Les résultats préliminaires de l’étude CELIM ont été présentés par le Dr Gunnar Folprecht, chercheur principal à l’hôpital universitaire Carl Gustav Carus de Dresde, en Allemagne. Dans l’ensemble, 75% des patients ont répondu au traitement, et 42% ont suffisamment réduit leur tumeur pour envisager une intervention chirurgicale, a-t-il rapporté. Parmi ces patients, 35% n’avaient plus de cancer résiduel. Chez les patients avec KRAS de type sauvage, 79% ont répondu au traitement, 43% ont pu subir une intervention chirurgicale, et 34% ont été complètement débarrassés de toutes traces de cancer. «Les résultats particulièrement intéressants de cette étude ont été les taux de réponse très élevés et le bon résultat en termes de résécabilité, ainsi que le temps relativement court avant que les patients puissent être opérés», a-t-il commenté. Les patients ont seulement nécessité huit cycles de thérapie avant d’être évalués pour la chirurgie. Si leurs tumeurs ne s’étaient pas suffisamment rétractées, ils ont continué le traitement. Cependant, la plupart des patients n’avaient besoin que de huit cycles de traitement avant d’être prêts pour la chirurgie, avec un délai habituel d’opération de seulement cinq mois, a-t-il noté.
«Je crois que ces données, ainsi que celles de l’étude CRYSTAL, montrent qu’Erbitux associé à une chimiothérapie standard constitue probablement la meilleure option pour le CCRm lorsque les tumeurs présentent un gène KRAS de type sauvage», a-t-il conclu.

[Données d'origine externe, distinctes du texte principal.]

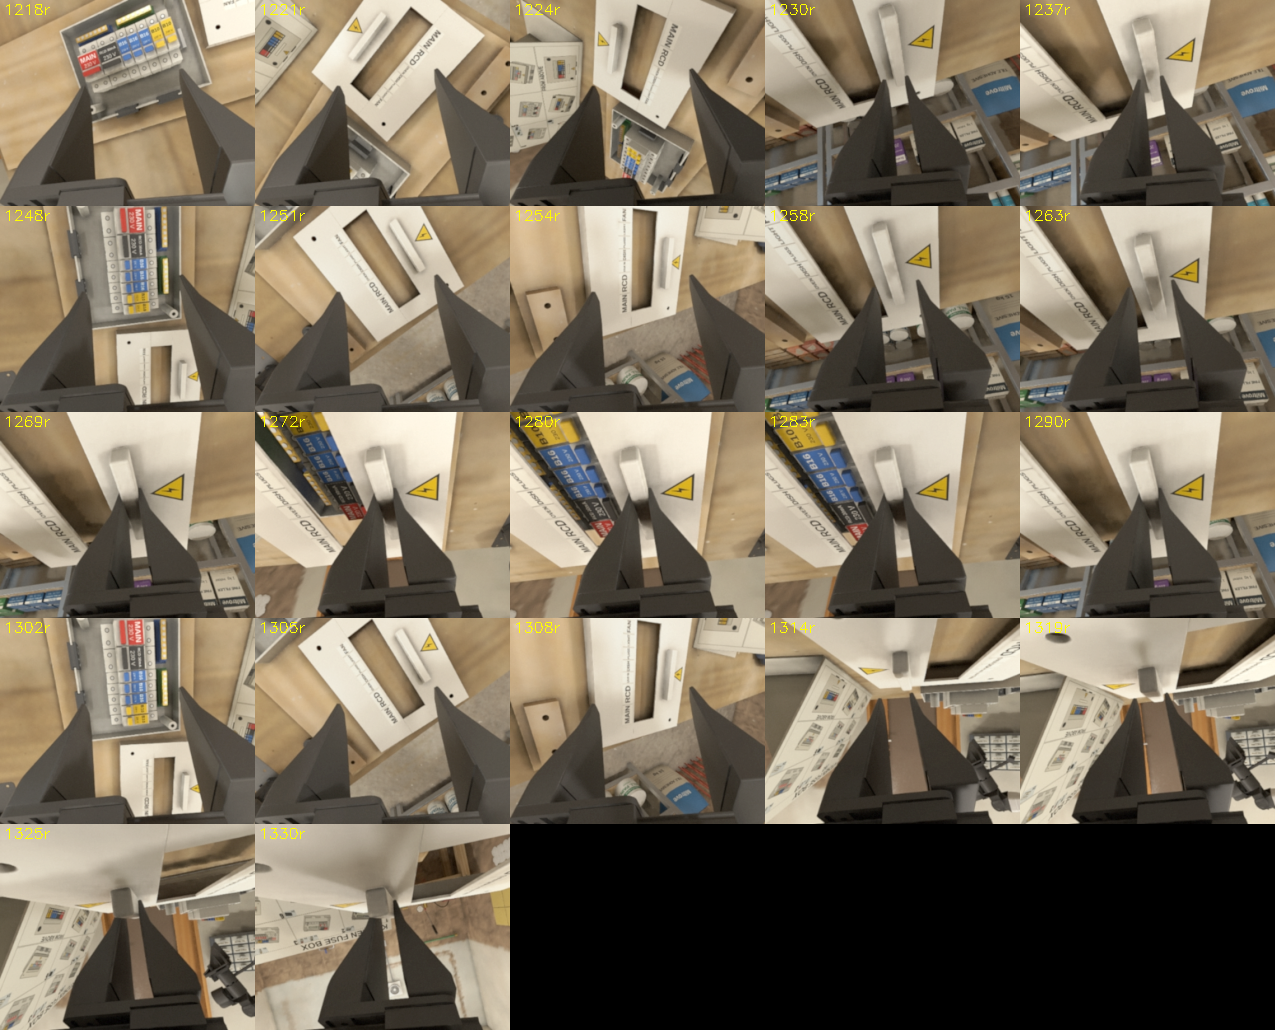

Les preuves croissantes concernant l’impact du type de gène KRAS sur le succès d’Erbitux – également démontrées dans d’autres études cette année, telles que OPUS et EVEREST – conduisent à un consensus croissant parmi les oncologues : tous les patients envisagés pour un traitement ciblant l’EGFR comme Erbitux devraient d’abord être testés pour déterminer s’ils possèdent le gène KRAS de type sauvage ou mutant. Si un gène KRAS mutant est identifié, les oncologues estiment qu’il n’est pas judicieux de prescrire ces traitements, qui sont coûteux. Bien que les patients tolèrent généralement bien Erbitux, ce dernier peut provoquer des éruptions cutanées et entraîner des épisodes de diarrhée chez certains. Dans certains pays européens, le remboursement du traitement par Erbitux est désormais limité à l’utilisation chez les patients porteurs de KRAS de type sauvage. Selon le professeur Van Cutsem, les tests de diagnostic pour le KRAS se diffusent de plus en plus en Europe, et la plupart des oncologues devraient y avoir accès d’ici la fin de l’année. «Nous entrons véritablement dans une ère de médecine personnalisée en cancérothérapie, où le traitement est ajusté pour chaque individu», a-t-il ajouté.
Pendant ce temps, la recherche continue pour d’autres biomarqueurs tumoraux afin de prédire avec plus de précision l’impact qu’un traitement pourrait avoir. Cela ne concerne pas seulement le CCRm, mais également d’autres types de cancers, pour mieux identifier les traitements les plus efficaces pour des types de tumeurs spécifiques. Obtenir le traitement le plus adapté permettra aux patients atteints de cancer d’avoir les meilleures chances de vaincre leur maladie.